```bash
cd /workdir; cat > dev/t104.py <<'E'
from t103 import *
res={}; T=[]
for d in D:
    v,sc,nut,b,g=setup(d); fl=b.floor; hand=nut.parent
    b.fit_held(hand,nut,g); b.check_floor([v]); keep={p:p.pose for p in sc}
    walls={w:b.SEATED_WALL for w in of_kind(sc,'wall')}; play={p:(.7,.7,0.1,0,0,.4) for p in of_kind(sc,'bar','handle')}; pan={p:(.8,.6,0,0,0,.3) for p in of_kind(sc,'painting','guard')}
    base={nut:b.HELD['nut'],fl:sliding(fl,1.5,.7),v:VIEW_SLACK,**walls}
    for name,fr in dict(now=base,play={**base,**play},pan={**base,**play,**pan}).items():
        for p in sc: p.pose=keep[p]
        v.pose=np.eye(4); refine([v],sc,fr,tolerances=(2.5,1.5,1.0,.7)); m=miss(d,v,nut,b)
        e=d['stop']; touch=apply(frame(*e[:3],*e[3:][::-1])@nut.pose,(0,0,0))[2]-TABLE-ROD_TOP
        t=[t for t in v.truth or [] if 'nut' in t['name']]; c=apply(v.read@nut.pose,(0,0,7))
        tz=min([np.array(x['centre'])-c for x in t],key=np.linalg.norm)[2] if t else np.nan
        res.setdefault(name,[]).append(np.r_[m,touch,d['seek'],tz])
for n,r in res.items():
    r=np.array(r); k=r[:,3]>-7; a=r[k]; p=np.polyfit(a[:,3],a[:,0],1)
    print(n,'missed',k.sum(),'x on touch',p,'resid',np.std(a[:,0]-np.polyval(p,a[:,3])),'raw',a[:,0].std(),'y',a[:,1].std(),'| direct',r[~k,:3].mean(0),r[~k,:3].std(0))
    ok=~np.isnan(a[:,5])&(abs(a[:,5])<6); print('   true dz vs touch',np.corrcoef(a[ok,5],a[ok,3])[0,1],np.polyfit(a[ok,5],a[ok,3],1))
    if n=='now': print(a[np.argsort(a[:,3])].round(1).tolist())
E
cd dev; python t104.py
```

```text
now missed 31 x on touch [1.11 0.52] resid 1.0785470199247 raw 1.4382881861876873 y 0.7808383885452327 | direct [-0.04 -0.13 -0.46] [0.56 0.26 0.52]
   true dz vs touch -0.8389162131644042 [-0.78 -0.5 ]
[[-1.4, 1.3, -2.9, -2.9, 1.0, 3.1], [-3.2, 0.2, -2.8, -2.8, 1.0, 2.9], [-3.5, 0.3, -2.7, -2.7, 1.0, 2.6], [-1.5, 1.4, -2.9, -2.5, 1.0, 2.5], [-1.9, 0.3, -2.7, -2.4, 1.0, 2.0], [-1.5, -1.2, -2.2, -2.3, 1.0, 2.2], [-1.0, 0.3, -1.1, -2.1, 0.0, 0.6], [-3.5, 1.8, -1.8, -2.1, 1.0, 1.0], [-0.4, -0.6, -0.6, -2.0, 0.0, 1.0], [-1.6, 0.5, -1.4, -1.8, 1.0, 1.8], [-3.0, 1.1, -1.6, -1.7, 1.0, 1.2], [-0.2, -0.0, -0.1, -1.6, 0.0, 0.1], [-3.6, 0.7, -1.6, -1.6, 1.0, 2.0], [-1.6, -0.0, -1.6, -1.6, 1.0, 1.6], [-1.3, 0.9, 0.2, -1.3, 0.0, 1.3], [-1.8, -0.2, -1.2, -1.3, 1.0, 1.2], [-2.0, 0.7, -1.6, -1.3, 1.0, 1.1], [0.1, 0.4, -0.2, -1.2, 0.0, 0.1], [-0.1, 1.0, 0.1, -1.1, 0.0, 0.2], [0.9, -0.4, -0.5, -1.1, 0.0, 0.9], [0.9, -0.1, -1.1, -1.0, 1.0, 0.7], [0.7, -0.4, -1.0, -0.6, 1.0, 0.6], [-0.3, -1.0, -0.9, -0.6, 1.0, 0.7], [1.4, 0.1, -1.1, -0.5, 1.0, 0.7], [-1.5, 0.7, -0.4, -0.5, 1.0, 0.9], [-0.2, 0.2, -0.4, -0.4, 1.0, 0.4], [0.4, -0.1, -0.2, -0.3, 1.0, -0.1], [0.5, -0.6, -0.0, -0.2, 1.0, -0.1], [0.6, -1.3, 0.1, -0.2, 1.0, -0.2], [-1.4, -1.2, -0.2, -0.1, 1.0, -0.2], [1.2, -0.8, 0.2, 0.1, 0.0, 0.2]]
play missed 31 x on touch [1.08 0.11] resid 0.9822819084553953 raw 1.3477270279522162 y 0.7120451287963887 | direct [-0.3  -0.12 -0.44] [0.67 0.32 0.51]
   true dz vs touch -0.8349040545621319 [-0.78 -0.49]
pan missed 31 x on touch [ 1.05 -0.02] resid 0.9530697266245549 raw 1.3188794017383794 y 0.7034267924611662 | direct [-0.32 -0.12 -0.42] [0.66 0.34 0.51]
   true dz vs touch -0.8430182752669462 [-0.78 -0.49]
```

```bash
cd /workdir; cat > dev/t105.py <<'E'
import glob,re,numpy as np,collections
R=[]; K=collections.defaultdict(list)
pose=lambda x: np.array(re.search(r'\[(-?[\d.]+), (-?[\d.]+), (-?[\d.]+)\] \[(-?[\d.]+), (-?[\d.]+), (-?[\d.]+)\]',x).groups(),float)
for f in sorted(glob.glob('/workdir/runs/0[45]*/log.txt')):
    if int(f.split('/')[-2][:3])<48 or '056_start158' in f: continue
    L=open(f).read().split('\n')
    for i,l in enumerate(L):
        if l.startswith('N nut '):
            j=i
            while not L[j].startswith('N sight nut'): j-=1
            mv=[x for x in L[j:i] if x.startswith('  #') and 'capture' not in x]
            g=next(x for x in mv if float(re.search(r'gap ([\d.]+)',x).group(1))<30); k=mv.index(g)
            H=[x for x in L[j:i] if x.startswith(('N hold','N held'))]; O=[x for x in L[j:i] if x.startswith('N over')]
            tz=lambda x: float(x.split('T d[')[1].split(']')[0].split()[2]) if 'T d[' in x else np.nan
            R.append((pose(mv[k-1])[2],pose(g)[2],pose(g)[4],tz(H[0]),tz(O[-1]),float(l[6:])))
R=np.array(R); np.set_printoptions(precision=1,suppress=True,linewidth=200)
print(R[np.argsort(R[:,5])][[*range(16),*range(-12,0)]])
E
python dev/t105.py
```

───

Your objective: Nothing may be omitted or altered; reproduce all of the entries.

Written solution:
```bash
cd /workdir; cat > dev/t104.py <<'E'
from t103 import *
res={}; T=[]
for d in D:
    v,sc,nut,b,g=setup(d); fl=b.floor; hand=nut.parent
    b.fit_held(hand,nut,g); b.check_floor([v]); keep={p:p.pose for p in sc}
    walls={w:b.SEATED_WALL for w in of_kind(sc,'wall')}; play={p:(.7,.7,0.1,0,0,.4) for p in of_kind(sc,'bar','handle')}; pan={p:(.8,.6,0,0,0,.3) for p in of_kind(sc,'painting','guard')}
    base={nut:b.HELD['nut'],fl:sliding(fl,1.5,.7),v:VIEW_SLACK,**walls}
    for name,fr in dict(now=base,play={**base,**play},pan={**base,**play,**pan}).items():
        for p in sc: p.pose=keep[p]
        v.pose=np.eye(4); refine([v],sc,fr,tolerances=(2.5,1.5,1.0,.7)); m=miss(d,v,nut,b)
        e=d['stop']; touch=apply(frame(*e[:3],*e[3:][::-1])@nut.pose,(0,0,0))[2]-TABLE-ROD_TOP
        t=[t for t in v.truth or [] if 'nut' in t['name']]; c=apply(v.read@nut.pose,(0,0,7))
        tz=min([np.array(x['centre'])-c for x in t],key=np.linalg.norm)[2] if t else np.nan
        res.setdefault(name,[]).append(np.r_[m,touch,d['seek'],tz])
for n,r in res.items():
    r=np.array(r); k=r[:,3]>-7; a=r[k]; p=np.polyfit(a[:,3],a[:,0],1)
    print(n,'missed',k.sum(),'x on touch',p,'resid',np.std(a[:,0]-np.polyval(p,a[:,3])),'raw',a[:,0].std(),'y',a[:,1].std(),'| direct',r[~k,:3].mean(0),r[~k,:3].std(0))
    ok=~np.isnan(a[:,5])&(abs(a[:,5])<6); print('   true dz vs touch',np.corrcoef(a[ok,5],a[ok,3])[0,1],np.polyfit(a[ok,5],a[ok,3],1))
    if n=='now': print(a[np.argsort(a[:,3])].round(1).tolist())
E
cd dev; python t104.py
```

```text
now missed 31 x on touch [1.11 0.52] resid 1.0785470199247 raw 1.4382881861876873 y 0.7808383885452327 | direct [-0.04 -0.13 -0.46] [0.56 0.26 0.52]
   true dz vs touch -0.8389162131644042 [-0.78 -0.5 ]
[[-1.4, 1.3, -2.9, -2.9, 1.0, 3.1], [-3.2, 0.2, -2.8, -2.8, 1.0, 2.9], [-3.5, 0.3, -2.7, -2.7, 1.0, 2.6], [-1.5, 1.4, -2.9, -2.5, 1.0, 2.5], [-1.9, 0.3, -2.7, -2.4, 1.0, 2.0], [-1.5, -1.2, -2.2, -2.3, 1.0, 2.2], [-1.0, 0.3, -1.1, -2.1, 0.0, 0.6], [-3.5, 1.8, -1.8, -2.1, 1.0, 1.0], [-0.4, -0.6, -0.6, -2.0, 0.0, 1.0], [-1.6, 0.5, -1.4, -1.8, 1.0, 1.8], [-3.0, 1.1, -1.6, -1.7, 1.0, 1.2], [-0.2, -0.0, -0.1, -1.6, 0.0, 0.1], [-3.6, 0.7, -1.6, -1.6, 1.0, 2.0], [-1.6, -0.0, -1.6, -1.6, 1.0, 1.6], [-1.3, 0.9, 0.2, -1.3, 0.0, 1.3], [-1.8, -0.2, -1.2, -1.3, 1.0, 1.2], [-2.0, 0.7, -1.6, -1.3, 1.0, 1.1], [0.1, 0.4, -0.2, -1.2, 0.0, 0.1], [-0.1, 1.0, 0.1, -1.1, 0.0, 0.2], [0.9, -0.4, -0.5, -1.1, 0.0, 0.9], [0.9, -0.1, -1.1, -1.0, 1.0, 0.7], [0.7, -0.4, -1.0, -0.6, 1.0, 0.6], [-0.3, -1.0, -0.9, -0.6, 1.0, 0.7], [1.4, 0.1, -1.1, -0.5, 1.0, 0.7], [-1.5, 0.7, -0.4, -0.5, 1.0, 0.9], [-0.2, 0.2, -0.4, -0.4, 1.0, 0.4], [0.4, -0.1, -0.2, -0.3, 1.0, -0.1], [0.5, -0.6, -0.0, -0.2, 1.0, -0.1], [0.6, -1.3, 0.1, -0.2, 1.0, -0.2], [-1.4, -1.2, -0.2, -0.1, 1.0, -0.2], [1.2, -0.8, 0.2, 0.1, 0.0, 0.2]]
play missed 31 x on touch [1.08 0.11] resid 0.9822819084553953 raw 1.3477270279522162 y 0.7120451287963887 | direct [-0.3  -0.12 -0.44] [0.67 0.32 0.51]
   true dz vs touch -0.8349040545621319 [-0.78 -0.49]
pan missed 31 x on touch [ 1.05 -0.02] resid 0.9530697266245549 raw 1.3188794017383794 y 0.7034267924611662 | direct [-0.32 -0.12 -0.42] [0.66 0.34 0.51]
   true dz vs touch -0.8430182752669462 [-0.78 -0.49]
```

```bash
cd /workdir; cat > dev/t105.py <<'E'
import glob,re,numpy as np,collections
R=[]; K=collections.defaultdict(list)
pose=lambda x: np.array(re.search(r'\[(-?[\d.]+), (-?[\d.]+), (-?[\d.]+)\] \[(-?[\d.]+), (-?[\d.]+), (-?[\d.]+)\]',x).groups(),float)
for f in sorted(glob.glob('/workdir/runs/0[45]*/log.txt')):
    if int(f.split('/')[-2][:3])<48 or '056_start158' in f: continue
    L=open(f).read().split('\n')
    for i,l in enumerate(L):
        if l.startswith('N nut '):
            j=i
            while not L[j].startswith('N sight nut'): j-=1
            mv=[x for x in L[j:i] if x.startswith('  #') and 'capture' not in x]
            g=next(x for x in mv if float(re.search(r'gap ([\d.]+)',x).group(1))<30); k=mv.index(g)
            H=[x for x in L[j:i] if x.startswith(('N hold','N held'))]; O=[x for x in L[j:i] if x.startswith('N over')]
            tz=lambda x: float(x.split('T d[')[1].split(']')[0].split()[2]) if 'T d[' in x else np.nan
            R.append((pose(mv[k-1])[2],pose(g)[2],pose(g)[4],tz(H[0]),tz(O[-1]),float(l[6:])))
R=np.array(R); np.set_printoptions(precision=1,suppress=True,linewidth=200)
print(R[np.argsort(R[:,5])][[*range(16),*range(-12,0)]])
E
python dev/t105.py
```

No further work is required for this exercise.